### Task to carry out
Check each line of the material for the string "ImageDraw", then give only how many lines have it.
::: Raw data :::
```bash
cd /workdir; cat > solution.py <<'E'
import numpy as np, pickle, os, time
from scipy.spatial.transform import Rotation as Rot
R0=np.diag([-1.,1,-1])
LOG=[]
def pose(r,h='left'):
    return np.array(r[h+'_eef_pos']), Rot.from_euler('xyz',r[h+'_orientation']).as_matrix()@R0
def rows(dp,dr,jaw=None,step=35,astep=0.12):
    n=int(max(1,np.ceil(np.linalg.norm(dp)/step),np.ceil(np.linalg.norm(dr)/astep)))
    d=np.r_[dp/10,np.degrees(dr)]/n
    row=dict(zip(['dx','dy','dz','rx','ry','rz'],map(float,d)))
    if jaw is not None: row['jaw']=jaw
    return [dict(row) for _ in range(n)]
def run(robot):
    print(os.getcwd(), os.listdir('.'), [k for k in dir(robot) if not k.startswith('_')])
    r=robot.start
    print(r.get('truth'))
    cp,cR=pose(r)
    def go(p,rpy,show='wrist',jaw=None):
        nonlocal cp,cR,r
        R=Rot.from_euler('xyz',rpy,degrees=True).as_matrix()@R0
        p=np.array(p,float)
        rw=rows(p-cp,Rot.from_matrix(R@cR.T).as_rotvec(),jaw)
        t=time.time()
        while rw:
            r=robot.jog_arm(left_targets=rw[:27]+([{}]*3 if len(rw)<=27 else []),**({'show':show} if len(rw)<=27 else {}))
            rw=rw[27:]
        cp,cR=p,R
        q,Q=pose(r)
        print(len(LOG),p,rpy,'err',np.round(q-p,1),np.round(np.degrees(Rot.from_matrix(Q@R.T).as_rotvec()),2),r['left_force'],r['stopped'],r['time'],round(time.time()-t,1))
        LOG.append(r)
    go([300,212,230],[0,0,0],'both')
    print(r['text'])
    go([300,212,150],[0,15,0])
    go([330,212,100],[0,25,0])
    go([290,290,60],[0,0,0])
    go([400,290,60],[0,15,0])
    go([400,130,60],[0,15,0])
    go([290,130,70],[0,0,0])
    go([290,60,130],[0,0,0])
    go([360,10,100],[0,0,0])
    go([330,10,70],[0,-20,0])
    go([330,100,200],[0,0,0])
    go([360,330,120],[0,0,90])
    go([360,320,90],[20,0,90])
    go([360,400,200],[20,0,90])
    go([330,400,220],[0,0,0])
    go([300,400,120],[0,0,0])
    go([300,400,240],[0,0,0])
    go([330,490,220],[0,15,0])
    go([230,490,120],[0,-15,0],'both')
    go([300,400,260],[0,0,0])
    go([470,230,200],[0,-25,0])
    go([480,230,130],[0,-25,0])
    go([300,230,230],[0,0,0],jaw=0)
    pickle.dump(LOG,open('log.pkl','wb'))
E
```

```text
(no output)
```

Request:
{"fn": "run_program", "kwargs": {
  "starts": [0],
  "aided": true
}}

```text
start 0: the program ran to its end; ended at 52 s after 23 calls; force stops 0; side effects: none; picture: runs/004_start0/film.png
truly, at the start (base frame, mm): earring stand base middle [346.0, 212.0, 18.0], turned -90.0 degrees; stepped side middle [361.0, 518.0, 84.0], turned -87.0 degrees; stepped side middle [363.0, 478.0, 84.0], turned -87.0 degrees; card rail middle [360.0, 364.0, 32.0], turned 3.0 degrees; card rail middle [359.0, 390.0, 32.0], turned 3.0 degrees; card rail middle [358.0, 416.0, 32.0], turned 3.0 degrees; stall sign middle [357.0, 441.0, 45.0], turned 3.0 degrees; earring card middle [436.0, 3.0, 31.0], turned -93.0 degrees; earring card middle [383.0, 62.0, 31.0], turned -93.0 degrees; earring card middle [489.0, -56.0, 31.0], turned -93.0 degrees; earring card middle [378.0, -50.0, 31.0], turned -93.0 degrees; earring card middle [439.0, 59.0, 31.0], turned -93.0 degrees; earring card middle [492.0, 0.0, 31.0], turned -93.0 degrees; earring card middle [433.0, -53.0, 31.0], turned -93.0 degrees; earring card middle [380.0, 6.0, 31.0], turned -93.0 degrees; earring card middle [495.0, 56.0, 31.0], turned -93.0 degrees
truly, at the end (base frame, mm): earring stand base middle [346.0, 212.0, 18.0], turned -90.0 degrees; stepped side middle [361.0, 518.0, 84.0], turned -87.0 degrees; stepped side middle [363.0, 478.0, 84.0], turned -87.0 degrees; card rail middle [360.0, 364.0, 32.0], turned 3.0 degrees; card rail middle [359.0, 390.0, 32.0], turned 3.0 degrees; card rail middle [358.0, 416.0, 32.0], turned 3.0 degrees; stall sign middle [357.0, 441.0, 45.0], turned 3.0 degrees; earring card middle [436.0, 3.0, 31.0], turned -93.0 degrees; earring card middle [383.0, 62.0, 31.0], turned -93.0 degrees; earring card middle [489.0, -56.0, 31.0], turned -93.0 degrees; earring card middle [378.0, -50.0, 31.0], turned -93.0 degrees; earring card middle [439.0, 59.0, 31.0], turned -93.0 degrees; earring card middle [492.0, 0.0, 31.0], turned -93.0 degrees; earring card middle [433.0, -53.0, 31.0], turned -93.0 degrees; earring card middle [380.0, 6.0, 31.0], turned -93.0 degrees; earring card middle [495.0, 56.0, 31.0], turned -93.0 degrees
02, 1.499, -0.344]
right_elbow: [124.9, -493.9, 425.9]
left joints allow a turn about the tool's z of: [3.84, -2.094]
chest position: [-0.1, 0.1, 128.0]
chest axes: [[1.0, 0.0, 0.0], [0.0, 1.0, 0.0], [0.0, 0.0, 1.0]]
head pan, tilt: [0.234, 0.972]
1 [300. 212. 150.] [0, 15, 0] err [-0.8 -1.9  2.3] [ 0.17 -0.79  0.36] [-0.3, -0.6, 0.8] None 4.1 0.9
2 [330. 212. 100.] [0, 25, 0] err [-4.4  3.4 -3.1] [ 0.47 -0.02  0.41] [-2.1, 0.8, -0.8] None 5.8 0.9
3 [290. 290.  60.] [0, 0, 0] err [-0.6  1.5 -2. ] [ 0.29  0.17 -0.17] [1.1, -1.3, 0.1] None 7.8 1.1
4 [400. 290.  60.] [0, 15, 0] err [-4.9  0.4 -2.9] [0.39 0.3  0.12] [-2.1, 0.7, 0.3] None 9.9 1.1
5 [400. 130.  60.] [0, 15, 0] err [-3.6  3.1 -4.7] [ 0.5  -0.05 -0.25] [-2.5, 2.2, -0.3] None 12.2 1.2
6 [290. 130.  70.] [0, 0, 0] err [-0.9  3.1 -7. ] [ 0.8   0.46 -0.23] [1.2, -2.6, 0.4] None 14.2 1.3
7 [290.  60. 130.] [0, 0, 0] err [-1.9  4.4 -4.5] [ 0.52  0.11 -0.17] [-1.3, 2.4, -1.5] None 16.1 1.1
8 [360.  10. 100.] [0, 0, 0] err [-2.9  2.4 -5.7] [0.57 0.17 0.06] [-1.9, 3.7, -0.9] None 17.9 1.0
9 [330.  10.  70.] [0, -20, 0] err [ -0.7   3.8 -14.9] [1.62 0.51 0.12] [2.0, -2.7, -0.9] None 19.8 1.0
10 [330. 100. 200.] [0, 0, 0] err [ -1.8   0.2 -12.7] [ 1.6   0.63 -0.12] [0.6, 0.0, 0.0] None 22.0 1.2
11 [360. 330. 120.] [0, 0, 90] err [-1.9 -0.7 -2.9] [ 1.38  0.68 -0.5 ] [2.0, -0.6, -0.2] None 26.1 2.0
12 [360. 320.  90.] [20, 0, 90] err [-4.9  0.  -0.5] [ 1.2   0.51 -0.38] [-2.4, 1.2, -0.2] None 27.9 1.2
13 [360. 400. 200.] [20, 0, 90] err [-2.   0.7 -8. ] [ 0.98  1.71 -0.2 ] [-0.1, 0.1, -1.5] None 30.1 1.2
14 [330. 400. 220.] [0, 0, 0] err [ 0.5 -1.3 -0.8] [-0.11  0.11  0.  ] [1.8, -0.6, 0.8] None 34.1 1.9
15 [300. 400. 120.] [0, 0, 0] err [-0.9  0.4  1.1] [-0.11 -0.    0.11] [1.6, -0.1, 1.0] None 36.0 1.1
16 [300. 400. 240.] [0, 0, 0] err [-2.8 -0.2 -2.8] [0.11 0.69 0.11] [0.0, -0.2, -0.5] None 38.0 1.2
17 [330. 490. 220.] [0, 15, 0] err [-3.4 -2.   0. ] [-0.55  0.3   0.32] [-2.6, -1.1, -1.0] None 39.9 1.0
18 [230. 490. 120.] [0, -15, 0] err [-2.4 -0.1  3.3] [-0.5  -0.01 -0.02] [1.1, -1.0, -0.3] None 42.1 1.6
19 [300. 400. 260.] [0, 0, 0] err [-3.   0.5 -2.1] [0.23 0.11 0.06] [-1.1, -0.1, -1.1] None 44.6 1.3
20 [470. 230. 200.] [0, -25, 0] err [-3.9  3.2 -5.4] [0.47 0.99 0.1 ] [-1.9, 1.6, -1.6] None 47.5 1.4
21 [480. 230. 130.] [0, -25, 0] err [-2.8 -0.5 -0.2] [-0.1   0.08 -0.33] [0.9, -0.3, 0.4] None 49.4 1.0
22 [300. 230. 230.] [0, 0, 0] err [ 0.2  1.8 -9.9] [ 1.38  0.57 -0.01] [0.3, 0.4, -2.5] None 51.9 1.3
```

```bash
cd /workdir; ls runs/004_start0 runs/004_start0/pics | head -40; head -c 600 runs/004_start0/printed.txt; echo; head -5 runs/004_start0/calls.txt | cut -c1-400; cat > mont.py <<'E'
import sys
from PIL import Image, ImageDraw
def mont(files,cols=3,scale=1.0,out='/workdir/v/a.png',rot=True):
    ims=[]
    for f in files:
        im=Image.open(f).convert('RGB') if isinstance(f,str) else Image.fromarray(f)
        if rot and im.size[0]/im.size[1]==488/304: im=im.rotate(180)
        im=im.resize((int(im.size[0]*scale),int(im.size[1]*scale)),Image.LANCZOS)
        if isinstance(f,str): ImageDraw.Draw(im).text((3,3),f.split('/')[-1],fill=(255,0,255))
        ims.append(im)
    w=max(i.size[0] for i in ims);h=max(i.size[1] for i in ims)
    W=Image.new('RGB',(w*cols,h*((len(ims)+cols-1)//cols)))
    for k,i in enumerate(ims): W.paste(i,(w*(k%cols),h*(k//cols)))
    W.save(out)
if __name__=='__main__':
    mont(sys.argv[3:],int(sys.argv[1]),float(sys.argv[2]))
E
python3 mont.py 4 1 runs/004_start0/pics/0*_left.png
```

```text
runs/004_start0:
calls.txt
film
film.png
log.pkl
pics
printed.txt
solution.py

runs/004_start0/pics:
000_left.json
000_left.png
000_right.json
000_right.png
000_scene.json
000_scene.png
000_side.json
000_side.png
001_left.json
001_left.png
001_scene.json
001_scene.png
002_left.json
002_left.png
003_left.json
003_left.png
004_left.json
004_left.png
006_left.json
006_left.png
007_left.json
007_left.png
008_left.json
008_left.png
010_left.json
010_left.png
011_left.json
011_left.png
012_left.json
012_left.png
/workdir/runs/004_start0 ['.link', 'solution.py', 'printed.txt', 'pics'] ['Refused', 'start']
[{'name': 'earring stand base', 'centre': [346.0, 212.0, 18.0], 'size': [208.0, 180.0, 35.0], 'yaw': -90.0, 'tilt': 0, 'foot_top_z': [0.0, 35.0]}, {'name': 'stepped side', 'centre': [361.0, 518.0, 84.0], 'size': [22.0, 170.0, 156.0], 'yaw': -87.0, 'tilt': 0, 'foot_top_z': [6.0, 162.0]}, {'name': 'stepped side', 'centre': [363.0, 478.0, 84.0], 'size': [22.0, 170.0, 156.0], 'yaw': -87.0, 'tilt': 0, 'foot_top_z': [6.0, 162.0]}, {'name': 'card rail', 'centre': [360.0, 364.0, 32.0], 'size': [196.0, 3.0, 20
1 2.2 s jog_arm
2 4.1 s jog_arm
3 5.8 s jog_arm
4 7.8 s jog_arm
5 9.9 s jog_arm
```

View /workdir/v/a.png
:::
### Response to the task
2